Sure, let's go through each part of the question step-by-step.
### Part A: Determine whether the reaction is first-order or second-order
To decide if a reaction is first-order or second-order, we typically examine the relationship between time and concentration (or its transformations) of the reactant. For a first-order reaction, the natural logarithm of the concentration vs. time should yield a straight line. For a second-order reaction, the reciprocal of the concentration vs. time should yield a straight line.

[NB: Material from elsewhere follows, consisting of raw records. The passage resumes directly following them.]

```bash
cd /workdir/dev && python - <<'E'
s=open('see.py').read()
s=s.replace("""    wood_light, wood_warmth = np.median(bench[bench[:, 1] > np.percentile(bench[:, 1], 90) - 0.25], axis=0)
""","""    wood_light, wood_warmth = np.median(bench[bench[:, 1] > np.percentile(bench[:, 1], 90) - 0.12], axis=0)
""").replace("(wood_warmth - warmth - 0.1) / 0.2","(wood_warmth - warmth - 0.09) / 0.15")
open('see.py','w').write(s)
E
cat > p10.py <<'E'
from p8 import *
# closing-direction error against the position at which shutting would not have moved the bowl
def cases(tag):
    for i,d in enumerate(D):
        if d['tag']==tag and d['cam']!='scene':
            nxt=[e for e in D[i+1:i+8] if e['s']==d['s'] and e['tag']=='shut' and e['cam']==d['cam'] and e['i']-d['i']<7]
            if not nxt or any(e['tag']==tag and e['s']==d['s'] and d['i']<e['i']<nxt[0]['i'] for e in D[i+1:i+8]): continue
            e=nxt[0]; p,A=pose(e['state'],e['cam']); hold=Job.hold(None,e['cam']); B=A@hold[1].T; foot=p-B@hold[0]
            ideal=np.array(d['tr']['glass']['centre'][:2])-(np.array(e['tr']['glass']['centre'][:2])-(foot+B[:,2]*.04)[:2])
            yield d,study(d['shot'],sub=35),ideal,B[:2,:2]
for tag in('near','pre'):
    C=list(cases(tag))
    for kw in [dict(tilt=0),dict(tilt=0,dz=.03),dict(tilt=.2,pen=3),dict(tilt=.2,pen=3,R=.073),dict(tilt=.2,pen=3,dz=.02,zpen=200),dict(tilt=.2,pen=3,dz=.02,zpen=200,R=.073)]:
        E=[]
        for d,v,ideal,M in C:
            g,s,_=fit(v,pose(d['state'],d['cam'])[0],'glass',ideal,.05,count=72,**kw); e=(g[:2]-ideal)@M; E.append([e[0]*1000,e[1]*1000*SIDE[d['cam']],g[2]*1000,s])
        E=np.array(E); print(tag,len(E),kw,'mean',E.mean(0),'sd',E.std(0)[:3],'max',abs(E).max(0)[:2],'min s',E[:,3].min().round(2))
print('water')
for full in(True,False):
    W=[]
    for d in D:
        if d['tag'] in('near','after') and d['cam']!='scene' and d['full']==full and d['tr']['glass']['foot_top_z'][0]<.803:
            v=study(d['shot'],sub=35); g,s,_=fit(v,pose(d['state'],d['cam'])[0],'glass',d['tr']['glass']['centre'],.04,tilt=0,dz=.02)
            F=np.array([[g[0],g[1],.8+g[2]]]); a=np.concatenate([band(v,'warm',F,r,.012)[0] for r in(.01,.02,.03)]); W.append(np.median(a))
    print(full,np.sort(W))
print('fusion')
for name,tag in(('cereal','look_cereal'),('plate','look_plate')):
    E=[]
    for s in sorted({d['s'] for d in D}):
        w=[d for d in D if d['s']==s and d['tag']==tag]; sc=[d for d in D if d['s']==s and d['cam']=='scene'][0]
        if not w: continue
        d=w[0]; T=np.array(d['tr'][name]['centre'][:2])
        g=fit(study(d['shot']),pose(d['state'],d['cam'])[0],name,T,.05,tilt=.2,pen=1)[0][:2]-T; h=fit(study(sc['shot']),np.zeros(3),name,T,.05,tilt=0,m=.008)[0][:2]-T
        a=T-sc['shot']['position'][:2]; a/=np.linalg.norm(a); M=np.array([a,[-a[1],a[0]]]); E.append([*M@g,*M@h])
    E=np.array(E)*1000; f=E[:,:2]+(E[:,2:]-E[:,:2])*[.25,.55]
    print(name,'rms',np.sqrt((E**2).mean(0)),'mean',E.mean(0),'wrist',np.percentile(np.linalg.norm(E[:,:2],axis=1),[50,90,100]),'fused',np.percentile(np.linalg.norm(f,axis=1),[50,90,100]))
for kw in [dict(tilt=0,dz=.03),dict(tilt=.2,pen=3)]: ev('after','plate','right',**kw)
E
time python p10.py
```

Given the concentrations of A at different times:
- Time (s): 0, 40, 80, 120, 160
- Molos of A: 0.100, 0.067, 0.045, 0.030, 0.020
It has been determined that the natural log of the concentration of A vs. time yields a straight line, which indicates that this reaction is first-order.
Therefore, the reaction is first-order.
### Part B: What is the rate constant?
For a first-order reaction, the rate constant [tex]\( k \)[/tex] can be determined from the slope of the line obtained by plotting the natural log of the concentration of A against time.
From the results, the rate constant [tex]\( k \)[/tex] is the negative of the slope of this line.
The calculated slope is:
[tex]\[
-0.01005592765649252
\][/tex]
Thus, the rate constant [tex]\( k \)[/tex] is:
[tex]\[
k = 0.01005592765649252 \, \text{s}^{-1}
\][/tex]
### Part C: What is the half-life?
The half-life [tex]\( t_{1/2} \)[/tex] for a first-order reaction is related to the rate constant [tex]\( k \)[/tex] by the formula:
[tex]\[
t_{1/2} = \frac{\ln(2)}{k}
\][/tex]
Using the rate constant calculated:
[tex]\[
t_{1/2} = \frac{\ln(2)}{0.01005592765649252}
\][/tex]
The half-life is:
[tex]\[
t_{1/2} = 68.92921312062354 \, \text{s}
\][/tex]
To summarize:
- The reaction is first-order.
- The rate constant [tex]\( k \)[/tex] is [tex]\( 0.01005592765649252 \, \text{s}^{-1} \)[/tex].
- The half-life [tex]\( t_{1/2} \)[/tex] is [tex]\( 68.92921312062354 \, \text{s} \)[/tex].